Société / Culture

La nomination aux Oscars d'un film inspiré par un fait divers sordide fait polémique

Temps de lecture : 2 min

Le meurtre de James Bulger par deux enfants à peine plus âgés avait bouleversé le monde en 1993.

Leon Hughes incarnant Robert dans le film «Detainment» de Vincent Lambe | Capture écran via vidéo YouTube Detainment (Trailer)
Leon Hughes incarnant Robert dans le film «Detainment» de Vincent Lambe | Capture écran via vidéo YouTube Detainment (Trailer)

Le 12 février 1993, dans un supermarché de Liverpool en Grande-Bretagne, deux jeunes garçons de 10 ans, Jon Venables et Robert Thompson, enlevaient James Bulger, âgé de 2 ans et, après l’avoir torturé, l’assassinaient près d’un canal avec un tuyau en fer. Le fait divers sordide avait bouleversé le monde et gravé dans la mémoire collective la vidéo de surveillance du supermarché où l’on voyait les enfants sortir du magasin.

À l’époque, contenant sa colère, la mère du jeune garçon, Denise Fergus, n’avait pas parlé à la presse, avait refusé de connaître les détails de la mort de son fils et n’avait pas assisté au procès de Venables et Thompson, les deux plus jeunes condamnés pour meurtre en près de 250 ans au Royaume-Uni.
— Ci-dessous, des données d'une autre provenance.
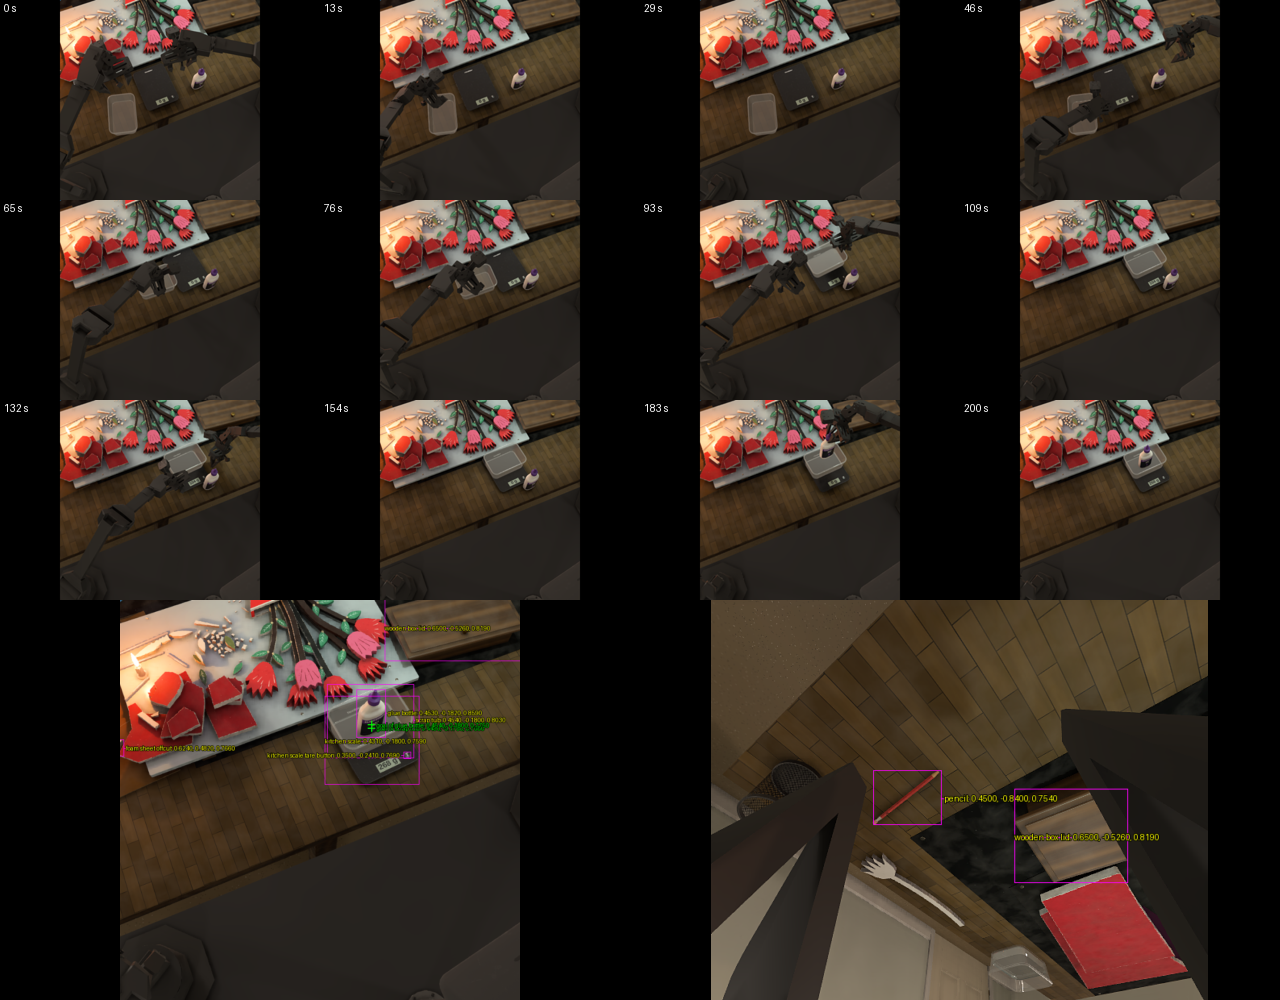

L’année dernière, finalement, elle avouait au Guardian «ne plus avoir d’énergie pour [la colère]».

Pourtant, comme le raconte IndieWire, à l’annonce des nominations aux Oscars mardi 22 janvier 2019, elle n’a pas réussi à la contenir plus longtemps. Dans la catégorie «meilleur court-métrage en prise de vue réelle» était en effet nommé Detainment, un film de trente minutes écrit, produit et réalisé par l’Irlandais Vincent Lambe mettant en scène mot pour mot les interrogatoires des deux jeunes meurtriers.

Sur Twitter, pour demander à l’Académie d'annuler sa nomination et que le film ne sorte pas en salles, Fergus écrivait que «c’était une chose de faire un film comme celui-ci sans contacter ou obtenir l’autorisation de la famille de James, mais une autre de faire rejouer à un enfant les dernières heures de la vie de James avant qu’il soit brutalement assassiné et nous obliger, moi et ma famille, à revivre cela encore une fois!».

En décembre, James Lambe avait expliqué que son film «n’était pas fait pour excuser [Venables et Thompson] mais qu’en effet il les rendait humain», qu’il ne voulait simplement pas se contenter d’une narration les présentant comme des monstres maléfiques. Quelques jours plus tard, il présentait également ses excuses à la famille Bulger pour ne pas l'avoir consultée et a offert d'offrir un don avec les bénéfices que le film pourrait récolter lors des projections.

L’Académie, elle, n’a, à cette date, fait aucun commentaire suite à la demande de Denise Fergus.